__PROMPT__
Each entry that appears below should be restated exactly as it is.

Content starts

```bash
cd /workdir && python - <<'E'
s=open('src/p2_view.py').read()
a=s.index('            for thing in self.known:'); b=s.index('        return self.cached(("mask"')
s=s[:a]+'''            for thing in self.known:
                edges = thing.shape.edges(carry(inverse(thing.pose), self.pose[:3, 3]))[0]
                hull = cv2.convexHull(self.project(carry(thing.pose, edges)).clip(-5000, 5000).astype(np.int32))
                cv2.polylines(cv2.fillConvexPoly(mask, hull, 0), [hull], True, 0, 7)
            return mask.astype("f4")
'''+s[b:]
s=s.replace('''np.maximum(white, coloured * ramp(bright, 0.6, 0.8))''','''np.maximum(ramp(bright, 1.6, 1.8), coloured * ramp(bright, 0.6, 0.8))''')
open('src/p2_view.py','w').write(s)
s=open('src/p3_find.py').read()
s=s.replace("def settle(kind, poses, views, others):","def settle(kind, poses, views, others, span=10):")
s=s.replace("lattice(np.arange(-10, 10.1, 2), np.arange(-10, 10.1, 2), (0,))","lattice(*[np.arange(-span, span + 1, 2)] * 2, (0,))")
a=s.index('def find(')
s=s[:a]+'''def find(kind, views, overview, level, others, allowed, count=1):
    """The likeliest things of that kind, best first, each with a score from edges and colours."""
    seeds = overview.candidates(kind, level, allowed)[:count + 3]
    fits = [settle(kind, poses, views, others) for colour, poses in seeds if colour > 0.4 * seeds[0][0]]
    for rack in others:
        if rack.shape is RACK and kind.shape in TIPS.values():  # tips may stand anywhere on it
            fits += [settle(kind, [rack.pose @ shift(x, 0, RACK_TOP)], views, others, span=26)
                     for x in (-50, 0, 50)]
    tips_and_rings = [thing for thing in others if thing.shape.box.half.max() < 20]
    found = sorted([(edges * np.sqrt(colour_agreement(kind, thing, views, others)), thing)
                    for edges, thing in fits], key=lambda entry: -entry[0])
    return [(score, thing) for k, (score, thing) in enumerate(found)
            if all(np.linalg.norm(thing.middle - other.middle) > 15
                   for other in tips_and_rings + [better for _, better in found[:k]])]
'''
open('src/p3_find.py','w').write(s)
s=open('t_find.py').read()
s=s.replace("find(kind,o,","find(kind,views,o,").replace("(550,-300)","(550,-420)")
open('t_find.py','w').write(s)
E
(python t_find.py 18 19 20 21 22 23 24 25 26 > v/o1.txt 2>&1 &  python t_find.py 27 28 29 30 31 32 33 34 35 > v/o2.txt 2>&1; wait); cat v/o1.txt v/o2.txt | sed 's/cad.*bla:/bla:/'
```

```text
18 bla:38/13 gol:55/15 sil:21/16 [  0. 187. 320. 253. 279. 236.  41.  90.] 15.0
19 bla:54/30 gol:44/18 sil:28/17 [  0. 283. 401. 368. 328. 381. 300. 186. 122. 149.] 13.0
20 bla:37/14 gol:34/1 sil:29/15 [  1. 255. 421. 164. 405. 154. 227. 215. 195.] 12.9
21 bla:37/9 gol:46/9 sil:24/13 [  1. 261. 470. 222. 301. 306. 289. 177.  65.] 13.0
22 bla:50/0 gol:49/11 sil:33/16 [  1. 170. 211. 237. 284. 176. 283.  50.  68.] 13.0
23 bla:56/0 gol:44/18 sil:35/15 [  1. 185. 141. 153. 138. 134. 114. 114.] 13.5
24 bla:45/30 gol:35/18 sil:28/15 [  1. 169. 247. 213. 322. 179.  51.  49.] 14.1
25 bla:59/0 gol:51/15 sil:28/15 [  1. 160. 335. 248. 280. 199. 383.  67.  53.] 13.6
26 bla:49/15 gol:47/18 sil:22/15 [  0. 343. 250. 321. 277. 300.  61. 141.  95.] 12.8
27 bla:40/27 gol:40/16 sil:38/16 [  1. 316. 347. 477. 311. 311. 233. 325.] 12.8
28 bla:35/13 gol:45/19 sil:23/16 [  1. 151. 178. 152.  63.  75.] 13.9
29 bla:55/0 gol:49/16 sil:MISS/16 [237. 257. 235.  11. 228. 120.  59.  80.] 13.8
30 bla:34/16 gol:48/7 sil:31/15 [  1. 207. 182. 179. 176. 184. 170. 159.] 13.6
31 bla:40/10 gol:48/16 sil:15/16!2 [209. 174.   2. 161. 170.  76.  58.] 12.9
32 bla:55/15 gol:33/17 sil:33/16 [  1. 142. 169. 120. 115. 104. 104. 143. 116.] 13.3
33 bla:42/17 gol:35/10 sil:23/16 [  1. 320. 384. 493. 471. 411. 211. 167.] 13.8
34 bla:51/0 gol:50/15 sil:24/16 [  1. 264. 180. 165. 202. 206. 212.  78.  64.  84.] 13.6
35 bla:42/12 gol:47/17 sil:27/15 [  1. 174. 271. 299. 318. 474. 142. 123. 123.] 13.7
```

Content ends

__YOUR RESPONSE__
```bash
cd /workdir && python - <<'E'
s=open('src/p2_view.py').read()
a=s.index('            for thing in self.known:'); b=s.index('        return self.cached(("mask"')
s=s[:a]+'''            for thing in self.known:
                edges = thing.shape.edges(carry(inverse(thing.pose), self.pose[:3, 3]))[0]
                hull = cv2.convexHull(self.project(carry(thing.pose, edges)).clip(-5000, 5000).astype(np.int32))
                cv2.polylines(cv2.fillConvexPoly(mask, hull, 0), [hull], True, 0, 7)
            return mask.astype("f4")
'''+s[b:]
s=s.replace('''np.maximum(white, coloured * ramp(bright, 0.6, 0.8))''','''np.maximum(ramp(bright, 1.6, 1.8), coloured * ramp(bright, 0.6, 0.8))''')
open('src/p2_view.py','w').write(s)
s=open('src/p3_find.py').read()
s=s.replace("def settle(kind, poses, views, others):","def settle(kind, poses, views, others, span=10):")
s=s.replace("lattice(np.arange(-10, 10.1, 2), np.arange(-10, 10.1, 2), (0,))","lattice(*[np.arange(-span, span + 1, 2)] * 2, (0,))")
a=s.index('def find(')
s=s[:a]+'''def find(kind, views, overview, level, others, allowed, count=1):
    """The likeliest things of that kind, best first, each with a score from edges and colours."""
    seeds = overview.candidates(kind, level, allowed)[:count + 3]
    fits = [settle(kind, poses, views, others) for colour, poses in seeds if colour > 0.4 * seeds[0][0]]
    for rack in others:
        if rack.shape is RACK and kind.shape in TIPS.values():  # tips may stand anywhere on it
            fits += [settle(kind, [rack.pose @ shift(x, 0, RACK_TOP)], views, others, span=26)
                     for x in (-50, 0, 50)]
    tips_and_rings = [thing for thing in others if thing.shape.box.half.max() < 20]
    found = sorted([(edges * np.sqrt(colour_agreement(kind, thing, views, others)), thing)
                    for edges, thing in fits], key=lambda entry: -entry[0])
    return [(score, thing) for k, (score, thing) in enumerate(found)
            if all(np.linalg.norm(thing.middle - other.middle) > 15
                   for other in tips_and_rings + [better for _, better in found[:k]])]
'''
open('src/p3_find.py','w').write(s)
s=open('t_find.py').read()
s=s.replace("find(kind,o,","find(kind,views,o,").replace("(550,-300)","(550,-420)")
open('t_find.py','w').write(s)
E
(python t_find.py 18 19 20 21 22 23 24 25 26 > v/o1.txt 2>&1 &  python t_find.py 27 28 29 30 31 32 33 34 35 > v/o2.txt 2>&1; wait); cat v/o1.txt v/o2.txt | sed 's/cad.*bla:/bla:/'
```

```text
18 bla:38/13 gol:55/15 sil:21/16 [  0. 187. 320. 253. 279. 236.  41.  90.] 15.0
19 bla:54/30 gol:44/18 sil:28/17 [  0. 283. 401. 368. 328. 381. 300. 186. 122. 149.] 13.0
20 bla:37/14 gol:34/1 sil:29/15 [  1. 255. 421. 164. 405. 154. 227. 215. 195.] 12.9
21 bla:37/9 gol:46/9 sil:24/13 [  1. 261. 470. 222. 301. 306. 289. 177.  65.] 13.0
22 bla:50/0 gol:49/11 sil:33/16 [  1. 170. 211. 237. 284. 176. 283.  50.  68.] 13.0
23 bla:56/0 gol:44/18 sil:35/15 [  1. 185. 141. 153. 138. 134. 114. 114.] 13.5
24 bla:45/30 gol:35/18 sil:28/15 [  1. 169. 247. 213. 322. 179.  51.  49.] 14.1
25 bla:59/0 gol:51/15 sil:28/15 [  1. 160. 335. 248. 280. 199. 383.  67.  53.] 13.6
26 bla:49/15 gol:47/18 sil:22/15 [  0. 343. 250. 321. 277. 300.  61. 141.  95.] 12.8
27 bla:40/27 gol:40/16 sil:38/16 [  1. 316. 347. 477. 311. 311. 233. 325.] 12.8
28 bla:35/13 gol:45/19 sil:23/16 [  1. 151. 178. 152.  63.  75.] 13.9
29 bla:55/0 gol:49/16 sil:MISS/16 [237. 257. 235.  11. 228. 120.  59.  80.] 13.8
30 bla:34/16 gol:48/7 sil:31/15 [  1. 207. 182. 179. 176. 184. 170. 159.] 13.6
31 bla:40/10 gol:48/16 sil:15/16!2 [209. 174.   2. 161. 170.  76.  58.] 12.9
32 bla:55/15 gol:33/17 sil:33/16 [  1. 142. 169. 120. 115. 104. 104. 143. 116.] 13.3
33 bla:42/17 gol:35/10 sil:23/16 [  1. 320. 384. 493. 471. 411. 211. 167.] 13.8
34 bla:51/0 gol:50/15 sil:24/16 [  1. 264. 180. 165. 202. 206. 212.  78.  64.  84.] 13.6
35 bla:42/12 gol:47/17 sil:27/15 [  1. 174. 271. 299. 318. 474. 142. 123. 123.] 13.7
```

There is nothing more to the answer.